Just in Time Access: A Practical Guide to Zero Trust

Learn how just in time access eliminates standing privileges to boost security. This guide covers JIT patterns, trade-offs, and implementation with EnvManager.

June 19, 2026by EnvManager Team
just in time accesszero trustsecrets managementdevsecopsprivileged access

You probably have at least one secret in your stack that makes everyone uneasy.

It might be a production database password copied into a CI variable years ago. It might be a cloud credential that still works for people who changed teams. It might be an API key shared through Slack during an outage and then informally reused in local .env files, scripts, and staging jobs until nobody knows where it lives anymore.

The moment that key shows up in git history, a browser console, or a forgotten build log, the problem becomes obvious. The issue isn't only secret storage. It's permanent access. A credential that never expires turns one mistake into a durable security problem.

Just in time access fixes that by changing the workflow. Access exists only when someone or something needs it, for a specific task, and then it disappears again.

Table of Contents

Why Permanent Access Is a Ticking Time Bomb

The late-night version of this problem is familiar. A teammate notices that an old API key may have landed in a public repo. Someone rotates it. Then another service breaks because that same key was also sitting in a deployment script, a cron job, two developer laptops, and an old support runbook. You fix the immediate leak, but you still don't know where the blast radius ends.

That is what permanent access does to an engineering team.
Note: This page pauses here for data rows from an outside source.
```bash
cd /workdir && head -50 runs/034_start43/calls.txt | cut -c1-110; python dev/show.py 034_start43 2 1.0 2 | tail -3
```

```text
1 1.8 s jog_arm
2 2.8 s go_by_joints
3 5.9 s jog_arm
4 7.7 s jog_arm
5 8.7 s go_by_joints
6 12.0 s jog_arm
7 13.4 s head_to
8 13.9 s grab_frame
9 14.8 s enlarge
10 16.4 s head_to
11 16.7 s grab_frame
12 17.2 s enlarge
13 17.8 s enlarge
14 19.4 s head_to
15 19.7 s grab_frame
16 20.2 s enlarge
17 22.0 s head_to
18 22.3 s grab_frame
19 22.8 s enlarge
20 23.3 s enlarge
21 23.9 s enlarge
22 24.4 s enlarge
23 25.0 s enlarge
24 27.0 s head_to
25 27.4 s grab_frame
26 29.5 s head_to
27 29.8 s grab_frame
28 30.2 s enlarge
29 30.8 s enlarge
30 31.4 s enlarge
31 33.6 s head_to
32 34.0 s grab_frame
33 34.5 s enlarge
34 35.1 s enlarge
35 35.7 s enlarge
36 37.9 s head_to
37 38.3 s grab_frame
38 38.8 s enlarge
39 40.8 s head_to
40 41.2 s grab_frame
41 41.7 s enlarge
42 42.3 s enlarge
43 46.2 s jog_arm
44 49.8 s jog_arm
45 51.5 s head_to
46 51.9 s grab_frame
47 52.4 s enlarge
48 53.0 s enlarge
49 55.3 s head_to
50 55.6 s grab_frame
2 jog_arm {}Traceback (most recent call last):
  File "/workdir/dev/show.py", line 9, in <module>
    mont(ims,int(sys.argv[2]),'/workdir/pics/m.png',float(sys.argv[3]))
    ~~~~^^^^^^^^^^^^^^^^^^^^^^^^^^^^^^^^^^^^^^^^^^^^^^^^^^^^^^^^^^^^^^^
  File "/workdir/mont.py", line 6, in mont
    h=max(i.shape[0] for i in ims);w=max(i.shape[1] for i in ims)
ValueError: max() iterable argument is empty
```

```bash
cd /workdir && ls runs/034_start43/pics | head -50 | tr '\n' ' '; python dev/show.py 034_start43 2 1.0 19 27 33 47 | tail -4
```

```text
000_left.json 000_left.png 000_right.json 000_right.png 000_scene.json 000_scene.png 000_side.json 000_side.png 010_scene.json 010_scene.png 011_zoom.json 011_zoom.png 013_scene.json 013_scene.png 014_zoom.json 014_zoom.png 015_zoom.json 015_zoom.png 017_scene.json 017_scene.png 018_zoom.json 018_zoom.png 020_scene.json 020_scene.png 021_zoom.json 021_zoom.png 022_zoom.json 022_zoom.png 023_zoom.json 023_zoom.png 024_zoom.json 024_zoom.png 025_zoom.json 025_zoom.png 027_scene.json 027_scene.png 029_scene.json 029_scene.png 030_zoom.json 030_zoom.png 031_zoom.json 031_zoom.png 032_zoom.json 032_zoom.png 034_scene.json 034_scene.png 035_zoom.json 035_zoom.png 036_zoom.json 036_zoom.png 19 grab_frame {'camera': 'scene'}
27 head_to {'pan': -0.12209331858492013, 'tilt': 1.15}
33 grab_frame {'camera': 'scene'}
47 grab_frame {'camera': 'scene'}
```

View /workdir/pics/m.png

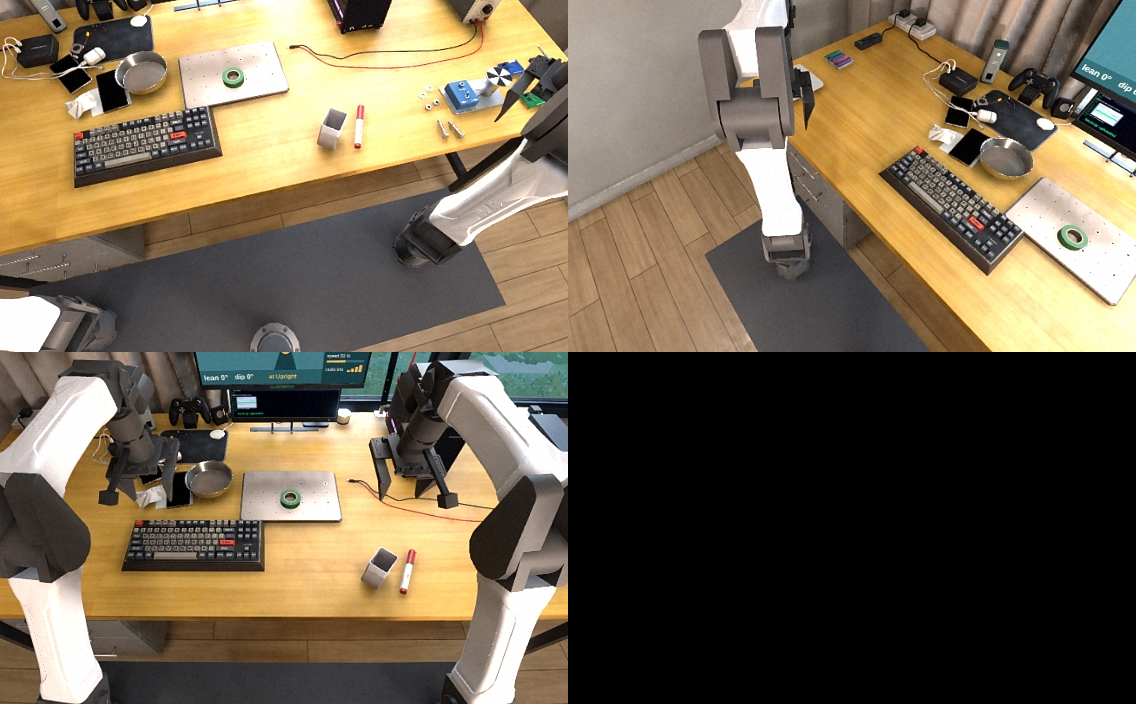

It hides risk inside convenience.

Just in time access is the opposite model. Instead of leaving administrative or sensitive access available all the time, a user or non-human identity starts with no elevation, gets the minimum permissions needed for a task, and loses them immediately after use, as described by Palo Alto Networks' overview of JIT access. That matters because it reduces the attacker's usable window and limits the damage from stolen credentials or hijacked sessions.

Permanent credentials spread farther than teams expect

Long-lived access tends to move in ways policy documents never capture:

  • Developers copy what works: A credential used during an outage becomes the default for future fixes.
  • Automation inherits old assumptions: CI jobs, deployment hooks, and support scripts keep the same permission set long after the original task changed.
  • Offboarding misses edge cases: Access gets removed from the identity provider, but static tokens in local tools and integrations remain valid.

Permanent secrets don't only create a storage problem. They create a memory problem. The team has to remember everywhere access was ever granted.

JIT changes the question from "Who still has access?" to "Who needs access right now?" That shift is what makes it practical in modern environments where cloud resources, remote access, and API-heavy systems change faster than manual reviews can keep up.

The Core Principle Zero Standing Privileges

A hotel key card is a better mental model than a master key. It works for one room, for one guest, during one stay. After checkout, it stops working without anyone chasing the guest down the hallway.

That is the core of zero standing privileges. Access isn't permanently assigned and periodically reviewed. Access starts at zero and is granted only when the request is verified.

A diagram contrasting traditional permanent access with Just-In-Time access as part of Zero Standing Privileges.

Modern JIT guidance describes this as a workflow built around request, verify, approve, grant, and revoke, with access granted only for a defined need rather than left standing indefinitely, according to Huntress on just-in-time access. That dynamic model is what directly addresses privilege creep, where people and systems accumulate more access over time than they still need.

Why static entitlements keep expanding

Static permissions drift for boring reasons, not dramatic ones. A senior engineer gets production access for an incident and keeps it. A contractor needs one database for a migration and ends up with a broader role because it was faster. A service account starts with one API permission and gradually absorbs three more because nobody wants to break a release.

None of that feels reckless in the moment. Over time, it becomes normal.

If you're also thinking about governance and evidence, this is why teams reviewing preparing for PAM audits in 2026 keep focusing on access history, approvals, and revocation, not just credential storage. Auditors usually care less about what your policy says than whether your workflows produce proof.

What a zero standing model changes

In practice, zero standing privileges works best when you stop treating access as a role assignment problem and start treating it as a runtime decision.

A strong implementation usually includes:

  • A clear trigger: a support task, deploy approval, break-glass event, or ticket-linked request
  • A policy check: requested resource, reason, timing, and user or workload identity
  • Automatic cleanup: no manual reminder to revoke later
  • An audit trail: request, approval, use, and expiration all recorded

For teams building toward zero trust more broadly, EnvManager's guide to implementing a zero trust model in practice is useful because it frames access as continuous verification rather than a one-time grant.

Practical rule: if access relies on someone remembering to remove it later, it isn't really just in time.

The biggest misconception is that this slows engineers down by default. Badly designed JIT does. Good JIT narrows the permission, automates the workflow, and gets out of the way.

Real-World Benefits and Practical Trade-offs

JIT earns its place quickly when teams look at real operational risk instead of security slogans. The wins are tangible. So are the headaches.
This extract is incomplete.